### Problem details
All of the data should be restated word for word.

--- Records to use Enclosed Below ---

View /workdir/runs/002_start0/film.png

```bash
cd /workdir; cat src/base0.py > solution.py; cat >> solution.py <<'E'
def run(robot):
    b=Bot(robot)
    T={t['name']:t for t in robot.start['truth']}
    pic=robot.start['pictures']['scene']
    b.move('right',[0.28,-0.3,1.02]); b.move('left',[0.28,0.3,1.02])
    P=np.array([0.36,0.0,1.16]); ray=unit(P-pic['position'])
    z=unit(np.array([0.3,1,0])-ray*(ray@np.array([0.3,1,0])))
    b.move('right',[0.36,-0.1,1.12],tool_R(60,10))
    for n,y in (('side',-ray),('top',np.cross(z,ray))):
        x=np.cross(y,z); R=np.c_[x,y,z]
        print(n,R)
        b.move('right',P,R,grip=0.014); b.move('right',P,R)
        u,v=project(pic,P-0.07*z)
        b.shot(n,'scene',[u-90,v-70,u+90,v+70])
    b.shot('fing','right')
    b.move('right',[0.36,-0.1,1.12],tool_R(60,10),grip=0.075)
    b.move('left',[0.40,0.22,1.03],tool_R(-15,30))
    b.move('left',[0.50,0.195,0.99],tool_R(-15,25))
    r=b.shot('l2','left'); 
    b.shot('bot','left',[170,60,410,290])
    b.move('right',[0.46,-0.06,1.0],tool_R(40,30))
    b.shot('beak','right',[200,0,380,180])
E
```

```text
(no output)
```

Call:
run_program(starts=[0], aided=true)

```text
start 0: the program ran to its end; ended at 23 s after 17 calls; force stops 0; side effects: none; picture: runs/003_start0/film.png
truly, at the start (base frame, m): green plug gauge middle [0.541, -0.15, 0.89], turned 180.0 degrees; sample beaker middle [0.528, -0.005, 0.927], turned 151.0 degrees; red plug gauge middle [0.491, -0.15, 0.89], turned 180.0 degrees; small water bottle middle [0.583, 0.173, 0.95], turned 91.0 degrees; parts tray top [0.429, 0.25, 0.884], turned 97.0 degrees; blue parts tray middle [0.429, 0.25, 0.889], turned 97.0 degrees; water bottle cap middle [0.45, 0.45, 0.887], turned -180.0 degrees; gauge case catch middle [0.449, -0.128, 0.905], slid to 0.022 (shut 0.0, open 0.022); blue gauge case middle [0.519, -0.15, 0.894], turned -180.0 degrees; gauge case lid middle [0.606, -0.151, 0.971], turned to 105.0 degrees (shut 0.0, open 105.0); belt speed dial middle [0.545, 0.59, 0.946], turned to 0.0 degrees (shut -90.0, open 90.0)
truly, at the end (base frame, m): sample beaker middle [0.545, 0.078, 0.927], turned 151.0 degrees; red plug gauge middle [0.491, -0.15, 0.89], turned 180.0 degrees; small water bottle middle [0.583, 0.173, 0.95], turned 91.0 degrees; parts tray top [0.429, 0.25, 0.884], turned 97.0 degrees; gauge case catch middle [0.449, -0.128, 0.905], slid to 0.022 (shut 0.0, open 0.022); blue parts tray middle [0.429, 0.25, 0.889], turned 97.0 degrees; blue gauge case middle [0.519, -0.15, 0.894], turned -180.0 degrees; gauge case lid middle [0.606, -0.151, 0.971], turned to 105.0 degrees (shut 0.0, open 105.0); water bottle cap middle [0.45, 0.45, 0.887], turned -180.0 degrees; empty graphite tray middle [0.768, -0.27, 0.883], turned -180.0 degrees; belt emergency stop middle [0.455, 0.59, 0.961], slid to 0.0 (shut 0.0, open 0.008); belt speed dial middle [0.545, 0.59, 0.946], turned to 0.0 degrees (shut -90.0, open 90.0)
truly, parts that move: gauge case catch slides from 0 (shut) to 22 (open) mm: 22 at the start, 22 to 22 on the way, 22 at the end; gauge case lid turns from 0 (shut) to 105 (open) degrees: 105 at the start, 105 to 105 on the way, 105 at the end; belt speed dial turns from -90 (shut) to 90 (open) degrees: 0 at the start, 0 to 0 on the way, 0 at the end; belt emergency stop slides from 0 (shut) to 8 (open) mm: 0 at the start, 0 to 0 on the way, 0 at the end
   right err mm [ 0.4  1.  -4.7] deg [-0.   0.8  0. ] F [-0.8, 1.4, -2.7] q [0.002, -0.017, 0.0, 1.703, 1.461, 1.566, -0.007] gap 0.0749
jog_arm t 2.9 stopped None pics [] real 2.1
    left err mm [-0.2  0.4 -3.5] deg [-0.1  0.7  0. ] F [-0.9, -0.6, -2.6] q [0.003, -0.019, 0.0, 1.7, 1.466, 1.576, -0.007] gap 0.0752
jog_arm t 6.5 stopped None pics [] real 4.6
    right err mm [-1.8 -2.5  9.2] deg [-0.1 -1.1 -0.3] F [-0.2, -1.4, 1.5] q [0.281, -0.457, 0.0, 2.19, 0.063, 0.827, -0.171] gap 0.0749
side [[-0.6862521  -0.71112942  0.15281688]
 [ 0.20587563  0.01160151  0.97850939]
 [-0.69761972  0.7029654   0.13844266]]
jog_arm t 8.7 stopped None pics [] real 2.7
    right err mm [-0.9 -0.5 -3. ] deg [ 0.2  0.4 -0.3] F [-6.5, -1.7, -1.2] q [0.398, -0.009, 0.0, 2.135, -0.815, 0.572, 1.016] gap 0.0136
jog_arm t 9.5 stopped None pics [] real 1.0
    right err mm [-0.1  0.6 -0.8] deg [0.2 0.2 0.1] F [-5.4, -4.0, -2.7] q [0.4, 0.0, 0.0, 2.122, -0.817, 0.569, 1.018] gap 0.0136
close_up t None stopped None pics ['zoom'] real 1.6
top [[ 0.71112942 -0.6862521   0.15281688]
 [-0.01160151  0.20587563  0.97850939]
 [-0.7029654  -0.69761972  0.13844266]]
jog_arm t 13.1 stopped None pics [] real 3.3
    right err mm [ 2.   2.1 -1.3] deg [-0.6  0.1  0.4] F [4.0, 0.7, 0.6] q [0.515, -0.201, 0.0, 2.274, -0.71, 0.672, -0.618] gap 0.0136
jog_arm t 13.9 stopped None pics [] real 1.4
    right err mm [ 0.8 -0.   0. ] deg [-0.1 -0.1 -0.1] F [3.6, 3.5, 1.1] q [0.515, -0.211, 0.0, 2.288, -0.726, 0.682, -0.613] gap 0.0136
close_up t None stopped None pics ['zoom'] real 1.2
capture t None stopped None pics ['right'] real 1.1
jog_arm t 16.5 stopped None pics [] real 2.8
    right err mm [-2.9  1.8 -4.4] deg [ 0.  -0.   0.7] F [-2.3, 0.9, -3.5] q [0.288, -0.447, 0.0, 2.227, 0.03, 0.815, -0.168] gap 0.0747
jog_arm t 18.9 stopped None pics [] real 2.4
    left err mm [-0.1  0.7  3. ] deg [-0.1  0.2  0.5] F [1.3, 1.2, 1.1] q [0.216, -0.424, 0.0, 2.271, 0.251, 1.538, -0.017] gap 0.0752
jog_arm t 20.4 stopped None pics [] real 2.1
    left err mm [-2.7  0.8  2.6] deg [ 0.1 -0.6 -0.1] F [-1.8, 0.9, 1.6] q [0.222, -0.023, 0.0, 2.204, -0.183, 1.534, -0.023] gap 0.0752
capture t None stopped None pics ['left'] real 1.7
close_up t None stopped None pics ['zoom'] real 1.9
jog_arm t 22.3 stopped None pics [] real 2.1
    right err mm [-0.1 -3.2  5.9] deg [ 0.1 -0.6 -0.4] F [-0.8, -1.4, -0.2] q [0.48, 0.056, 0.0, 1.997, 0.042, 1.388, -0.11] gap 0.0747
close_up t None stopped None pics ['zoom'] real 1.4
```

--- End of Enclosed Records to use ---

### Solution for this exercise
View /workdir/runs/002_start0/film.png

```bash
cd /workdir; cat src/base0.py > solution.py; cat >> solution.py <<'E'
def run(robot):
    b=Bot(robot)
    T={t['name']:t for t in robot.start['truth']}
    pic=robot.start['pictures']['scene']
    b.move('right',[0.28,-0.3,1.02]); b.move('left',[0.28,0.3,1.02])
    P=np.array([0.36,0.0,1.16]); ray=unit(P-pic['position'])
    z=unit(np.array([0.3,1,0])-ray*(ray@np.array([0.3,1,0])))
    b.move('right',[0.36,-0.1,1.12],tool_R(60,10))
    for n,y in (('side',-ray),('top',np.cross(z,ray))):
        x=np.cross(y,z); R=np.c_[x,y,z]
        print(n,R)
        b.move('right',P,R,grip=0.014); b.move('right',P,R)
        u,v=project(pic,P-0.07*z)
        b.shot(n,'scene',[u-90,v-70,u+90,v+70])
    b.shot('fing','right')
    b.move('right',[0.36,-0.1,1.12],tool_R(60,10),grip=0.075)
    b.move('left',[0.40,0.22,1.03],tool_R(-15,30))
    b.move('left',[0.50,0.195,0.99],tool_R(-15,25))
    r=b.shot('l2','left'); 
    b.shot('bot','left',[170,60,410,290])
    b.move('right',[0.46,-0.06,1.0],tool_R(40,30))
    b.shot('beak','right',[200,0,380,180])
E
```

```text
(no output)
```

Call:
run_program(starts=[0], aided=true)

```text
start 0: the program ran to its end; ended at 23 s after 17 calls; force stops 0; side effects: none; picture: runs/003_start0/film.png
truly, at the start (base frame, m): green plug gauge middle [0.541, -0.15, 0.89], turned 180.0 degrees; sample beaker middle [0.528, -0.005, 0.927], turned 151.0 degrees; red plug gauge middle [0.491, -0.15, 0.89], turned 180.0 degrees; small water bottle middle [0.583, 0.173, 0.95], turned 91.0 degrees; parts tray top [0.429, 0.25, 0.884], turned 97.0 degrees; blue parts tray middle [0.429, 0.25, 0.889], turned 97.0 degrees; water bottle cap middle [0.45, 0.45, 0.887], turned -180.0 degrees; gauge case catch middle [0.449, -0.128, 0.905], slid to 0.022 (shut 0.0, open 0.022); blue gauge case middle [0.519, -0.15, 0.894], turned -180.0 degrees; gauge case lid middle [0.606, -0.151, 0.971], turned to 105.0 degrees (shut 0.0, open 105.0); belt speed dial middle [0.545, 0.59, 0.946], turned to 0.0 degrees (shut -90.0, open 90.0)
truly, at the end (base frame, m): sample beaker middle [0.545, 0.078, 0.927], turned 151.0 degrees; red plug gauge middle [0.491, -0.15, 0.89], turned 180.0 degrees; small water bottle middle [0.583, 0.173, 0.95], turned 91.0 degrees; parts tray top [0.429, 0.25, 0.884], turned 97.0 degrees; gauge case catch middle [0.449, -0.128, 0.905], slid to 0.022 (shut 0.0, open 0.022); blue parts tray middle [0.429, 0.25, 0.889], turned 97.0 degrees; blue gauge case middle [0.519, -0.15, 0.894], turned -180.0 degrees; gauge case lid middle [0.606, -0.151, 0.971], turned to 105.0 degrees (shut 0.0, open 105.0); water bottle cap middle [0.45, 0.45, 0.887], turned -180.0 degrees; empty graphite tray middle [0.768, -0.27, 0.883], turned -180.0 degrees; belt emergency stop middle [0.455, 0.59, 0.961], slid to 0.0 (shut 0.0, open 0.008); belt speed dial middle [0.545, 0.59, 0.946], turned to 0.0 degrees (shut -90.0, open 90.0)
truly, parts that move: gauge case catch slides from 0 (shut) to 22 (open) mm: 22 at the start, 22 to 22 on the way, 22 at the end; gauge case lid turns from 0 (shut) to 105 (open) degrees: 105 at the start, 105 to 105 on the way, 105 at the end; belt speed dial turns from -90 (shut) to 90 (open) degrees: 0 at the start, 0 to 0 on the way, 0 at the end; belt emergency stop slides from 0 (shut) to 8 (open) mm: 0 at the start, 0 to 0 on the way, 0 at the end
   right err mm [ 0.4  1.  -4.7] deg [-0.   0.8  0. ] F [-0.8, 1.4, -2.7] q [0.002, -0.017, 0.0, 1.703, 1.461, 1.566, -0.007] gap 0.0749
jog_arm t 2.9 stopped None pics [] real 2.1
    left err mm [-0.2  0.4 -3.5] deg [-0.1  0.7  0. ] F [-0.9, -0.6, -2.6] q [0.003, -0.019, 0.0, 1.7, 1.466, 1.576, -0.007] gap 0.0752
jog_arm t 6.5 stopped None pics [] real 4.6
    right err mm [-1.8 -2.5  9.2] deg [-0.1 -1.1 -0.3] F [-0.2, -1.4, 1.5] q [0.281, -0.457, 0.0, 2.19, 0.063, 0.827, -0.171] gap 0.0749
side [[-0.6862521  -0.71112942  0.15281688]
 [ 0.20587563  0.01160151  0.97850939]
 [-0.69761972  0.7029654   0.13844266]]
jog_arm t 8.7 stopped None pics [] real 2.7
    right err mm [-0.9 -0.5 -3. ] deg [ 0.2  0.4 -0.3] F [-6.5, -1.7, -1.2] q [0.398, -0.009, 0.0, 2.135, -0.815, 0.572, 1.016] gap 0.0136
jog_arm t 9.5 stopped None pics [] real 1.0
    right err mm [-0.1  0.6 -0.8] deg [0.2 0.2 0.1] F [-5.4, -4.0, -2.7] q [0.4, 0.0, 0.0, 2.122, -0.817, 0.569, 1.018] gap 0.0136
close_up t None stopped None pics ['zoom'] real 1.6
top [[ 0.71112942 -0.6862521   0.15281688]
 [-0.01160151  0.20587563  0.97850939]
 [-0.7029654  -0.69761972  0.13844266]]
jog_arm t 13.1 stopped None pics [] real 3.3
    right err mm [ 2.   2.1 -1.3] deg [-0.6  0.1  0.4] F [4.0, 0.7, 0.6] q [0.515, -0.201, 0.0, 2.274, -0.71, 0.672, -0.618] gap 0.0136
jog_arm t 13.9 stopped None pics [] real 1.4
    right err mm [ 0.8 -0.   0. ] deg [-0.1 -0.1 -0.1] F [3.6, 3.5, 1.1] q [0.515, -0.211, 0.0, 2.288, -0.726, 0.682, -0.613] gap 0.0136
close_up t None stopped None pics ['zoom'] real 1.2
capture t None stopped None pics ['right'] real 1.1
jog_arm t 16.5 stopped None pics [] real 2.8
    right err mm [-2.9  1.8 -4.4] deg [ 0.  -0.   0.7] F [-2.3, 0.9, -3.5] q [0.288, -0.447, 0.0, 2.227, 0.03, 0.815, -0.168] gap 0.0747
jog_arm t 18.9 stopped None pics [] real 2.4
    left err mm [-0.1  0.7  3. ] deg [-0.1  0.2  0.5] F [1.3, 1.2, 1.1] q [0.216, -0.424, 0.0, 2.271, 0.251, 1.538, -0.017] gap 0.0752
jog_arm t 20.4 stopped None pics [] real 2.1
    left err mm [-2.7  0.8  2.6] deg [ 0.1 -0.6 -0.1] F [-1.8, 0.9, 1.6] q [0.222, -0.023, 0.0, 2.204, -0.183, 1.534, -0.023] gap 0.0752
capture t None stopped None pics ['left'] real 1.7
close_up t None stopped None pics ['zoom'] real 1.9
jog_arm t 22.3 stopped None pics [] real 2.1
    right err mm [-0.1 -3.2  5.9] deg [ 0.1 -0.6 -0.4] F [-0.8, -1.4, -0.2] q [0.48, 0.056, 0.0, 1.997, 0.042, 1.388, -0.11] gap 0.0747
close_up t None stopped None pics ['zoom'] real 1.4
```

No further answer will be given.